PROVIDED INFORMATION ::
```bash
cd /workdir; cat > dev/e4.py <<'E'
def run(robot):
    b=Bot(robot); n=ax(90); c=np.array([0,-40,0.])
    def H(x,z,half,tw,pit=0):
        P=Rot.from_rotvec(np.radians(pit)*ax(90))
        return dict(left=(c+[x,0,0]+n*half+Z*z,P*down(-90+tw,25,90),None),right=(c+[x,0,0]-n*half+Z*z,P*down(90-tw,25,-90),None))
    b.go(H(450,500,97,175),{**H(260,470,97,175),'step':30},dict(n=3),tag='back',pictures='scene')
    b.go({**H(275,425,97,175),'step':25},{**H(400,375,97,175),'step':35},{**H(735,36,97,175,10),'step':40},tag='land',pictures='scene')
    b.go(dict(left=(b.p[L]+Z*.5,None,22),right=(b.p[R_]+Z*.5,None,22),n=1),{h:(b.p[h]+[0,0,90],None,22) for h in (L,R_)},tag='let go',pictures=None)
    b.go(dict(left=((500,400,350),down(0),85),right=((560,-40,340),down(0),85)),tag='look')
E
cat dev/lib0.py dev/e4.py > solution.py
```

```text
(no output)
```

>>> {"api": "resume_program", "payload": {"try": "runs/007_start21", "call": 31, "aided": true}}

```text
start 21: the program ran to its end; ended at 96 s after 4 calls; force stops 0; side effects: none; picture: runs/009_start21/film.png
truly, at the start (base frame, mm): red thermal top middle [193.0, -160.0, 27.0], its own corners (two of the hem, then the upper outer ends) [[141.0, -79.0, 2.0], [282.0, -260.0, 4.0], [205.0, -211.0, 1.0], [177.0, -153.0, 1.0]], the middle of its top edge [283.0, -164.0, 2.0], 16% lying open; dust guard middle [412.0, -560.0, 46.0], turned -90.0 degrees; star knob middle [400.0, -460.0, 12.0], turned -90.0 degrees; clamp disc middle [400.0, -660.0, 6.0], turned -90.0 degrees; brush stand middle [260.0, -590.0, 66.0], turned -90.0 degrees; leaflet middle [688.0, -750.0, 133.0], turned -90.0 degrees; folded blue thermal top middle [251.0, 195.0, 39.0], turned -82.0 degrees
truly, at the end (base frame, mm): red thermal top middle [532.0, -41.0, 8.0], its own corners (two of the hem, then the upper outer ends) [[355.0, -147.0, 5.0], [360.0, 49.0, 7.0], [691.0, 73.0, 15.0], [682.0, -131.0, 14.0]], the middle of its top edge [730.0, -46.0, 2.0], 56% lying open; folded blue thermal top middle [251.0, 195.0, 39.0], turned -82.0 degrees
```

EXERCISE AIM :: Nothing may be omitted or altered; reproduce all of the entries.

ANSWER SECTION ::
```bash
cd /workdir; cat > dev/e4.py <<'E'
def run(robot):
    b=Bot(robot); n=ax(90); c=np.array([0,-40,0.])
    def H(x,z,half,tw,pit=0):
        P=Rot.from_rotvec(np.radians(pit)*ax(90))
        return dict(left=(c+[x,0,0]+n*half+Z*z,P*down(-90+tw,25,90),None),right=(c+[x,0,0]-n*half+Z*z,P*down(90-tw,25,-90),None))
    b.go(H(450,500,97,175),{**H(260,470,97,175),'step':30},dict(n=3),tag='back',pictures='scene')
    b.go({**H(275,425,97,175),'step':25},{**H(400,375,97,175),'step':35},{**H(735,36,97,175,10),'step':40},tag='land',pictures='scene')
    b.go(dict(left=(b.p[L]+Z*.5,None,22),right=(b.p[R_]+Z*.5,None,22),n=1),{h:(b.p[h]+[0,0,90],None,22) for h in (L,R_)},tag='let go',pictures=None)
    b.go(dict(left=((500,400,350),down(0),85),right=((560,-40,340),down(0),85)),tag='look')
E
cat dev/lib0.py dev/e4.py > solution.py
```

```text
(no output)
```

>>> {"api": "resume_program", "payload": {"try": "runs/007_start21", "call": 31, "aided": true}}

```text
start 21: the program ran to its end; ended at 96 s after 4 calls; force stops 0; side effects: none; picture: runs/009_start21/film.png
truly, at the start (base frame, mm): red thermal top middle [193.0, -160.0, 27.0], its own corners (two of the hem, then the upper outer ends) [[141.0, -79.0, 2.0], [282.0, -260.0, 4.0], [205.0, -211.0, 1.0], [177.0, -153.0, 1.0]], the middle of its top edge [283.0, -164.0, 2.0], 16% lying open; dust guard middle [412.0, -560.0, 46.0], turned -90.0 degrees; star knob middle [400.0, -460.0, 12.0], turned -90.0 degrees; clamp disc middle [400.0, -660.0, 6.0], turned -90.0 degrees; brush stand middle [260.0, -590.0, 66.0], turned -90.0 degrees; leaflet middle [688.0, -750.0, 133.0], turned -90.0 degrees; folded blue thermal top middle [251.0, 195.0, 39.0], turned -82.0 degrees
truly, at the end (base frame, mm): red thermal top middle [532.0, -41.0, 8.0], its own corners (two of the hem, then the upper outer ends) [[355.0, -147.0, 5.0], [360.0, 49.0, 7.0], [691.0, 73.0, 15.0], [682.0, -131.0, 14.0]], the middle of its top edge [730.0, -46.0, 2.0], 56% lying open; folded blue thermal top middle [251.0, 195.0, 39.0], turned -82.0 degrees
```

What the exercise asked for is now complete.